NOT RECOMMENDED FOR FULL-TEXT PUBLICATION
File Name: 19a0602n.06
Case No. 19-5096
UNITED STATES COURT OF APPEALS
FOR THE SIXTH CIRCUIT
FILED
UNITED STATES OF AMERICA, ) Dec 09, 2019
) DEBORAH S. HUNT, Clerk
Plaintiff-Appellee, )
) ON APPEAL FROM THE UNITED
v. ) STATES DISTRICT COURT FOR
) THE WESTERN DISTRICT OF
TAVARES L. FARRINGTON, ) TENNESSEE
)
Defendant-Appellant. )
BEFORE: GRIFFIN, STRANCH, and DONALD, Circuit Judges.
BERNICE BOUIE DONALD, Circuit Judge. This case deals with whether firearm
evidence discovered during the stop and frisk of Tavares Farrington (“Farrington”) at his
workplace, MTD Products (“MTD”), should have been suppressed. On the night of March 22,
2017, Joseph Clark (“Clark”), a supervisor in the human resources department at the MTD plant,
called the Martin, Tennessee, Police Department and reported that another MTD employee had
reported to him that Farrington might be in possession of a firearm on the plant floor. Officers
were called to respond and, after briefly speaking with Clark at the human resources office,
followed Clark to the plant floor to confront Farrington. Farrington failed to provide a
straightforward answer when questioned about whether he possessed a firearm, and the officers
conducted a pat-down search of the exterior of Farrington’s clothing, finding a pistol in his right-
Case No. 19-5096, United States v. Farrington
front pocket. Farrington filed a motion to suppress the evidence obtained from the officers’ pat-
down, but the district court denied his motion. Farrington now appeals the district court’s denial
of his motion to suppress. For the reasons below, we AFFIRM.
I.
The facts of this case are drawn from Clark’s 911 call and body cam footage from the
responding officers. Around 9:00 P.M., Clark called the Martin Police Department and identified
himself as Joseph, an employee at MTD Products. Clark then asked the dispatcher if they could
have an officer come out to the plant to investigate “an individual in the plant possibly possessing
a firearm.” Clark informed the dispatcher that the individual, later determined to be Farrington,
“may have a beef with someone inside the plant.” When pressed for more information, Clark told
the dispatcher that he was with “a gentleman that had spoken [to Farrington] and that he was trying
to find out what [Farrington] looks like.” The dispatcher attempted to further clarify whether
Farrington had actually “made any threats,” to which Clark responded that “[Farrington] thinks
some people are talking about him, and there is a guy that works across from him, and [Farrington]

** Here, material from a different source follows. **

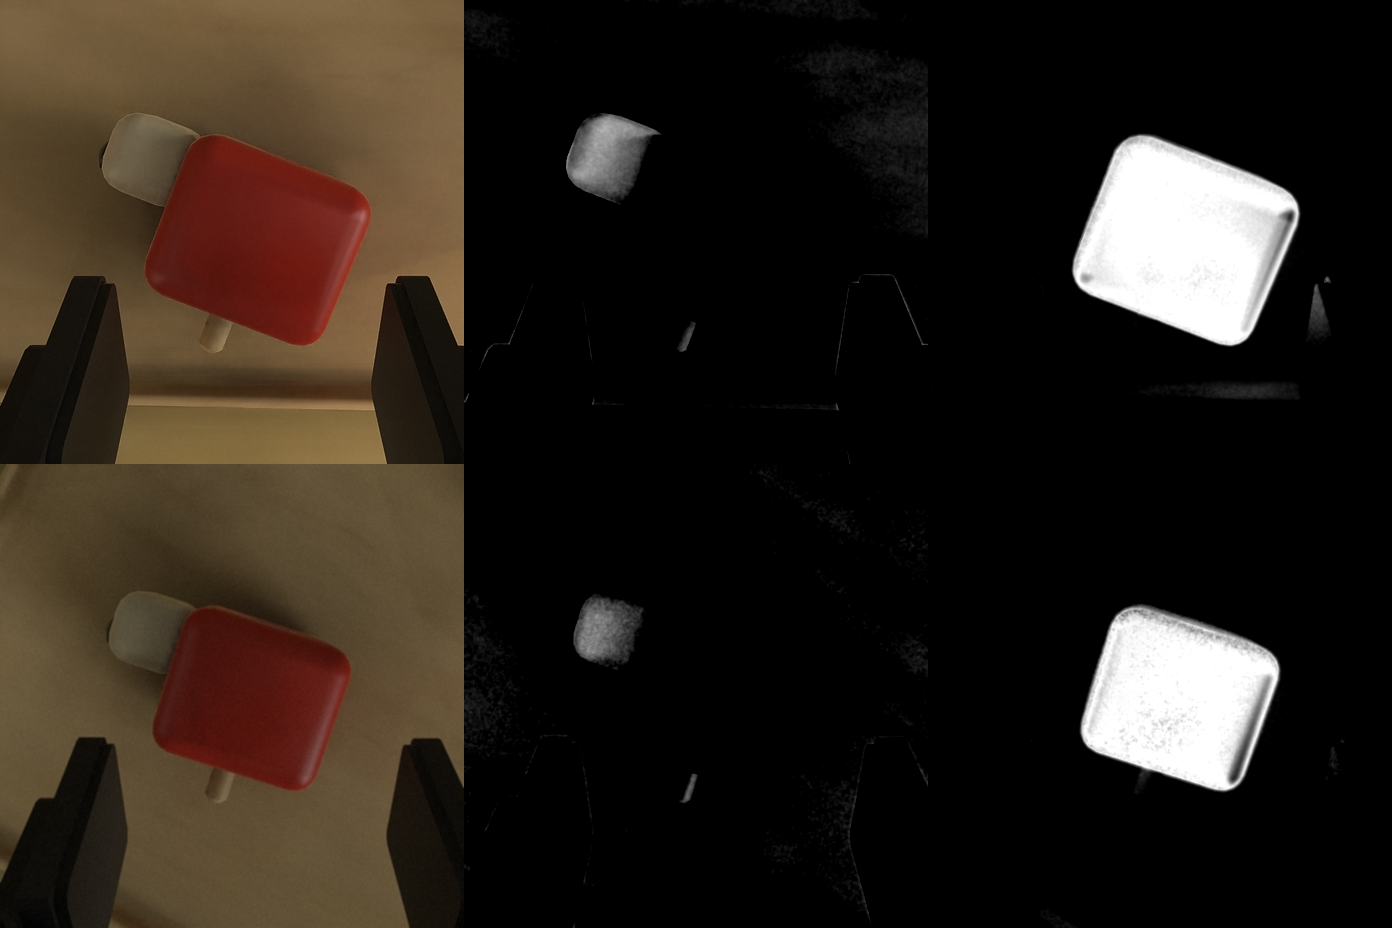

asked him if he thinks he could see a firearm on him.” Clark explained that the employee whom
Farrington had asked, Traevon Atkins (“Atkins”), was currently with him in the human resources
office.
Over the course of the call, Clark relayed Atkins’ responses as to Farrington’s race, height,
age, attire, and distinguishing features (Atkins can be heard in the background throughout the call).
Neither Clark nor Atkins, however, were able to provide the dispatcher with Farrington’s name.
The dispatcher confirmed that Farrington was still working “on the line” and informed Clark that
officers were on their way to the plant.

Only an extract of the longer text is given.